Unequal distribution of COVID-19 antivirals means patients are buying pills online that may not be safe when taken without medical supervision, finds an investigation published by The BMJ today.
Antivirals, such as Merck’s molnupiravir and Pfizer’s nirmatrelvir, are given to people infected with COVID-19 to prevent severe disease and should only be prescribed by a doctor or as part of a clinical trial.
But journalist Gabriel Plata reveals details of a worldwide black market for molnupiravir where patients are paying high prices for generic versions online and taking the drugs without medical supervision.
For example, on buymolnupiravironline.com, a website apparently based in London, customers can buy a course of molnupiravir for £124.99, seemingly without prescription or review by a doctor.
The BMJ contacted the UK Medicines and Healthcare Regulatory Authority (MHRA) about the website and a spokesperson said, “Websites that offer to supply prescription only medicines without a prescription are not only in breach of UK legal requirements and likely to be committing a criminal offense but are putting patients’ health in jeopardy.”
Buymolnupiravironline.com did not respond to The BMJ’s request for comment.
Experts warn that using molnupiravir without medical supervision “could increase the risk of birth defects” as its safety has not been established in pregnancy, and that widespread, unregulated use of antivirals may also encourage viral resistance.
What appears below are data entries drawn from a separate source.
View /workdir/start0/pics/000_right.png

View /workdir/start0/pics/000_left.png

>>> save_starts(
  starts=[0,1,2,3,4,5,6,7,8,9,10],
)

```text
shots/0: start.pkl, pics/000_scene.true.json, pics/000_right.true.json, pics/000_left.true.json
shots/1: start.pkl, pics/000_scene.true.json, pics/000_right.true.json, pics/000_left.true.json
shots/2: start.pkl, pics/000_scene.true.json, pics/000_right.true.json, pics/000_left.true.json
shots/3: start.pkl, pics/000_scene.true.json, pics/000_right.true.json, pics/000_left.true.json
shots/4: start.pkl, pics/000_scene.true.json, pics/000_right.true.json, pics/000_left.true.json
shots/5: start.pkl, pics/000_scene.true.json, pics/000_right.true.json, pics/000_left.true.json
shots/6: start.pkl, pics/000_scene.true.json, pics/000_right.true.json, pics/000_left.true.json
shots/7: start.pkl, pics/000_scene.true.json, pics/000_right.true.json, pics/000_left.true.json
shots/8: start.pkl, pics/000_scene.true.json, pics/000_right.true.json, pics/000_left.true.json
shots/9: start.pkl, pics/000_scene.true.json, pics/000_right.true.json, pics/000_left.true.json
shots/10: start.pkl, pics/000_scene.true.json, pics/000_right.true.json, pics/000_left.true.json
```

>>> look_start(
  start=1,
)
And some are now calling for the MHRA to reconsider molnupiravir’s approval once the results of Oxford University’s Panoramic trial—the first independent study of the drug—have been released.
But it may be too late, writes Plata. Merck’s interim data created a buzz around the drug which sparked demand among people in many countries.
In Mexico, for example, molnupiravir is available only at federal and state hospitals and no generic versions are authorized for importation.
Yet when reporters from The BMJ posted a request on the online market website Indiamart, asking to buy a hundred boxes of the drug and have them sent to Mexico, three sellers got in touch within hours to make offers.
One seller, Bull Pharmachem, gave advice on how to avoid customs.
“Inequality is a driving force in the distribution of substandard and falsified medical products,” says Pernette Bourdillon-Esteve, the World Health Organization’s acting team lead for incidents and substandard and falsified medical products. “When people cannot access safe quality medical products, they might turn to unsafe sources.”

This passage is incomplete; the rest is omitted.